When the soil food web system falls out of balance, the microorganisms that protect plants from pathogens are inhibited, and plants become more susceptible to diseases and pests. Subsequently, production costs are increased as more synthetic pesticides, and herbicides, are required and so the cycle continues. Additionally, as the soil microbiome is destroyed, the soil loses structure, thereby reducing water-holding capacity and drought resilience, as well as increasing topsoil erosion. Finally, crops decline due to the reduced functionality of fertilisers, as microbes are not as prevalent in the soil and therefore convert less of these nutrients into plant-available forms.

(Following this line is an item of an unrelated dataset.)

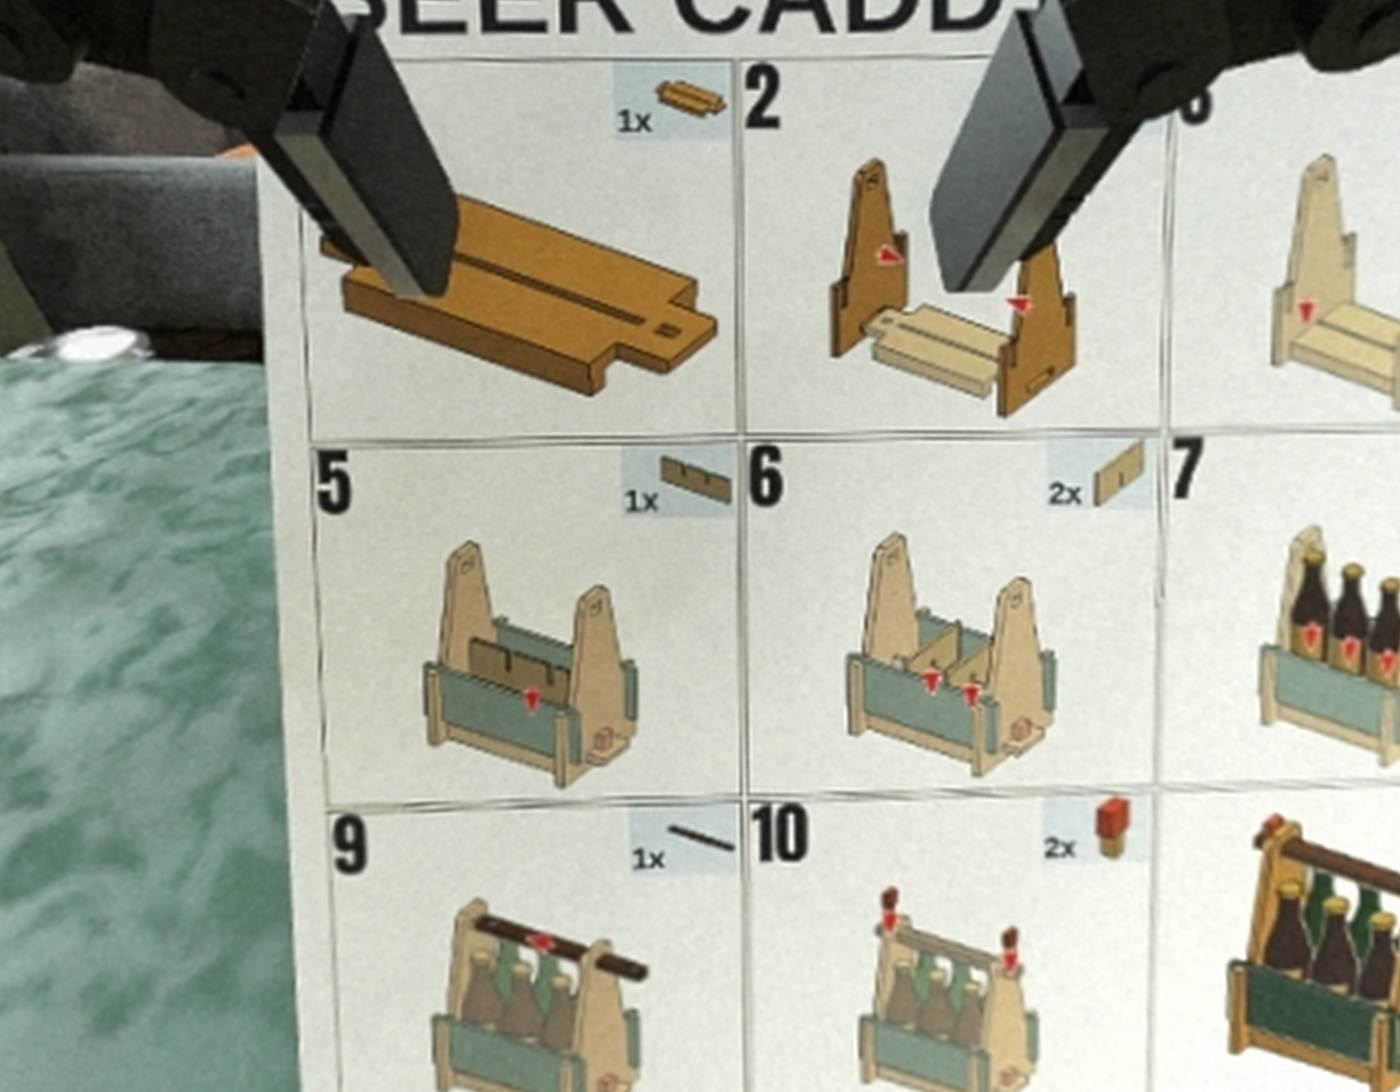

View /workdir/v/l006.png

While the use of synthetic inputs often yields immediate visual benefits, they lose their effectiveness season over season, ultimately putting farmers into a cycle of increasingly expensive input reliance with diminishing returns leading to loss of our precious natural resources.

Restoring the soil food web

Fortunately, with the right biological inputs and management practices, the soil food web can be restored relatively quickly depending on the climate, soil type and the starting condition and previous history of the land. We worked with Dr Mary Cole to develop this in-depth guide on how to restore your soil food web.

Among the management practices and biological inputs listed in the guide, Dr Mary Cole emphasises the importance of fostering a love for the land and soil. "We are simply one incredibly insignificant species on this planet but we've been given the ability to be able to manipulate our environment. Plants and animals do that all of the time, but they don't do it destructively."

"Go out and stand on your land and say: how can I make this better tomorrow? It's a relationship with the land. It's not about making a profit from its destruction, but about working with it to make the planet better each day as well as earning an income. Most of all, it's got to come from the heart."